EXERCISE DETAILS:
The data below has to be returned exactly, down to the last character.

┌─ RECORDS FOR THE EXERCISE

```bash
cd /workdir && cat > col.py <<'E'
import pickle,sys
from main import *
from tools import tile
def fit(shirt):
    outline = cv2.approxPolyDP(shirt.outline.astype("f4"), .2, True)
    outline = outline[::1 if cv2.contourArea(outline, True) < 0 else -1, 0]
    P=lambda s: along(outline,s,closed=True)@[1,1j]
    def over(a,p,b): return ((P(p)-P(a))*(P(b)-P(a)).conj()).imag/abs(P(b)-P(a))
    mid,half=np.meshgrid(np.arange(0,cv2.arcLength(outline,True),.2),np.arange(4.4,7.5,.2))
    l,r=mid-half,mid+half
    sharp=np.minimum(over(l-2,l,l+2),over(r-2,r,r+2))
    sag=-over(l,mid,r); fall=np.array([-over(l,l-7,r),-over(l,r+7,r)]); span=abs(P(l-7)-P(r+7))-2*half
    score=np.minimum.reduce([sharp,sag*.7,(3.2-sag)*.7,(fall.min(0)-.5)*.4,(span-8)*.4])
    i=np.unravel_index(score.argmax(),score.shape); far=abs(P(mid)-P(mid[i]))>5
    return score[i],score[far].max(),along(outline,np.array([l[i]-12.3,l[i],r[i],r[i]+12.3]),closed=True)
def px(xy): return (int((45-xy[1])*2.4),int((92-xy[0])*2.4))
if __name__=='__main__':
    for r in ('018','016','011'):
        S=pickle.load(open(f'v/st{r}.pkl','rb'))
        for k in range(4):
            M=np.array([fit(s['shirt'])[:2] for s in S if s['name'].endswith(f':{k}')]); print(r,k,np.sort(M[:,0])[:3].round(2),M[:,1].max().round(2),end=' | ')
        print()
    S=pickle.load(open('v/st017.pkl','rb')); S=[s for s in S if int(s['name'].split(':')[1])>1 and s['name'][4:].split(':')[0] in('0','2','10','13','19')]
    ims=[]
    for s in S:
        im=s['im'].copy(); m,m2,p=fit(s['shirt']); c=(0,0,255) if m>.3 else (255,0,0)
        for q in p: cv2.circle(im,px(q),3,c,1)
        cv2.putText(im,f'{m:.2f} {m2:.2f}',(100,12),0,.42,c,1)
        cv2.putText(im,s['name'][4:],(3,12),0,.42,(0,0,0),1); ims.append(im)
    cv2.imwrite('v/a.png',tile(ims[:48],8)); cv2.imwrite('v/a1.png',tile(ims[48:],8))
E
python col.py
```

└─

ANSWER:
```bash
cd /workdir && cat > col.py <<'E'
import pickle,sys
from main import *
from tools import tile
def fit(shirt):
    outline = cv2.approxPolyDP(shirt.outline.astype("f4"), .2, True)
    outline = outline[::1 if cv2.contourArea(outline, True) < 0 else -1, 0]
    P=lambda s: along(outline,s,closed=True)@[1,1j]
    def over(a,p,b): return ((P(p)-P(a))*(P(b)-P(a)).conj()).imag/abs(P(b)-P(a))
    mid,half=np.meshgrid(np.arange(0,cv2.arcLength(outline,True),.2),np.arange(4.4,7.5,.2))
    l,r=mid-half,mid+half
    sharp=np.minimum(over(l-2,l,l+2),over(r-2,r,r+2))
    sag=-over(l,mid,r); fall=np.array([-over(l,l-7,r),-over(l,r+7,r)]); span=abs(P(l-7)-P(r+7))-2*half
    score=np.minimum.reduce([sharp,sag*.7,(3.2-sag)*.7,(fall.min(0)-.5)*.4,(span-8)*.4])
    i=np.unravel_index(score.argmax(),score.shape); far=abs(P(mid)-P(mid[i]))>5
    return score[i],score[far].max(),along(outline,np.array([l[i]-12.3,l[i],r[i],r[i]+12.3]),closed=True)
def px(xy): return (int((45-xy[1])*2.4),int((92-xy[0])*2.4))
if __name__=='__main__':
    for r in ('018','016','011'):
        S=pickle.load(open(f'v/st{r}.pkl','rb'))
        for k in range(4):
            M=np.array([fit(s['shirt'])[:2] for s in S if s['name'].endswith(f':{k}')]); print(r,k,np.sort(M[:,0])[:3].round(2),M[:,1].max().round(2),end=' | ')
        print()
    S=pickle.load(open('v/st017.pkl','rb')); S=[s for s in S if int(s['name'].split(':')[1])>1 and s['name'][4:].split(':')[0] in('0','2','10','13','19')]
    ims=[]
    for s in S:
        im=s['im'].copy(); m,m2,p=fit(s['shirt']); c=(0,0,255) if m>.3 else (255,0,0)
        for q in p: cv2.circle(im,px(q),3,c,1)
        cv2.putText(im,f'{m:.2f} {m2:.2f}',(100,12),0,.42,c,1)
        cv2.putText(im,s['name'][4:],(3,12),0,.42,(0,0,0),1); ims.append(im)
    cv2.imwrite('v/a.png',tile(ims[:48],8)); cv2.imwrite('v/a1.png',tile(ims[48:],8))
E
python col.py
```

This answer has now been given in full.